Nel frattempo Federico Fraschetti e un team di scienziati del Center for Astrophysics | Harvard & Smithsonian, hanno calcolato per la prima volta, quante particelle arrivano sui pianeti dalla loro stella, TRAPPIST-1.

Simulando i viaggi di queste particelle ad alta energia, hanno scoperto che il quarto pianeta della fascia abitabile potrebbe essere vittima di un potente bombardamento di protoni, di circa 1 milione di volte in più rispetto alla Terra.

Questo bombardamento di protoni potrebbe scomporre le molecole complesse che sono necessarie per costruire la vita nel pianeta in questione o forse, come riporta lo studio, potrebbero servire da catalizzatori per la creazione di queste molecole.

Questo enorme bombardamento di protoni non sancisce in ogni caso la morte della vita, perché l'emisfero di ogni pianeta non viene colpito da queste radiazioni e, se fosse abbastanza caldo, potrebbe ospitare la vita.
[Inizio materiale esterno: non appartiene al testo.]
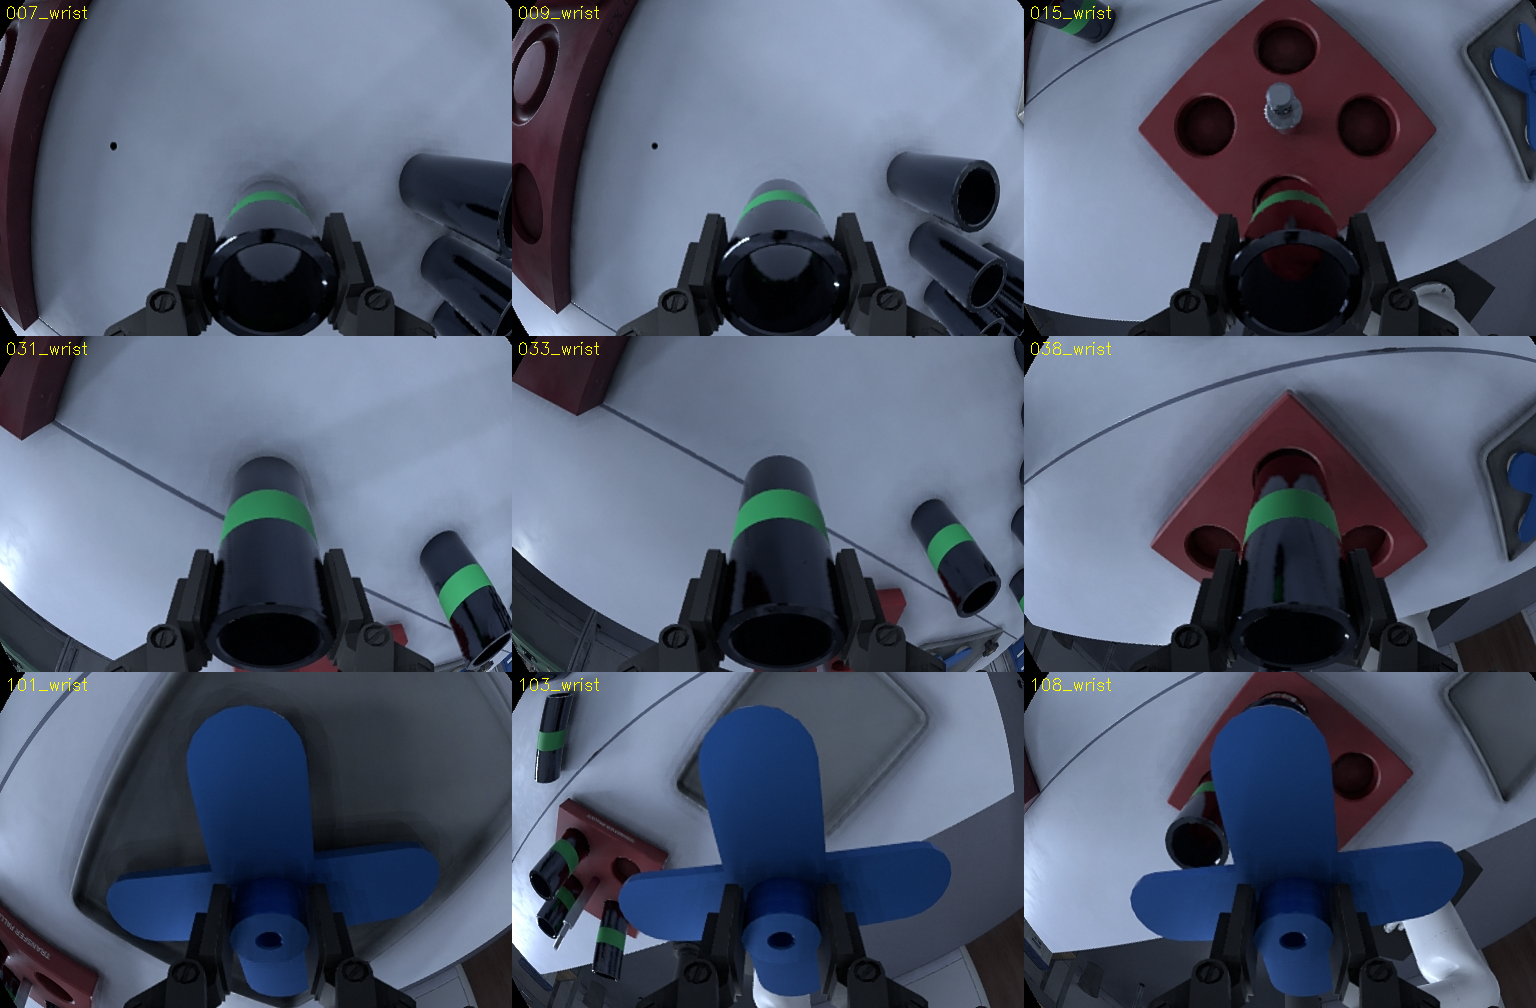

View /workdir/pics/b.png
Gli oceani potrebbero anche servire come scudo contro i protoni distruttivi ad alta energia, poiché l'acqua profonda potrebbe assorbire le particelle prima che distruggano gli elementi costitutivi della vita. Le maree sollevate in questi oceani e persino nelle rocce dei pianeti potrebbero avere altre implicazioni interessanti per la vita, inoltre, l'attrito creato dalle maree potrebbe creare del calore.

Hay ha scoperto che i due pianeti interni del sistema si avvicinano abbastanza da riunire potenti maree l'uno sull'altro. È possibile che il successivo riscaldamento delle maree possa essere abbastanza forte da alimentare l'attività vulcanica, che a sua volta può sostenere atmosfere.

Se TRAPPIST-1g è un mondo oceanico, come Europa o Encelado nel nostro sistema solare, il riscaldamento delle maree potrebbe mantenere le sue acque calde, e creare delle buone probabilità per la presenza della vita.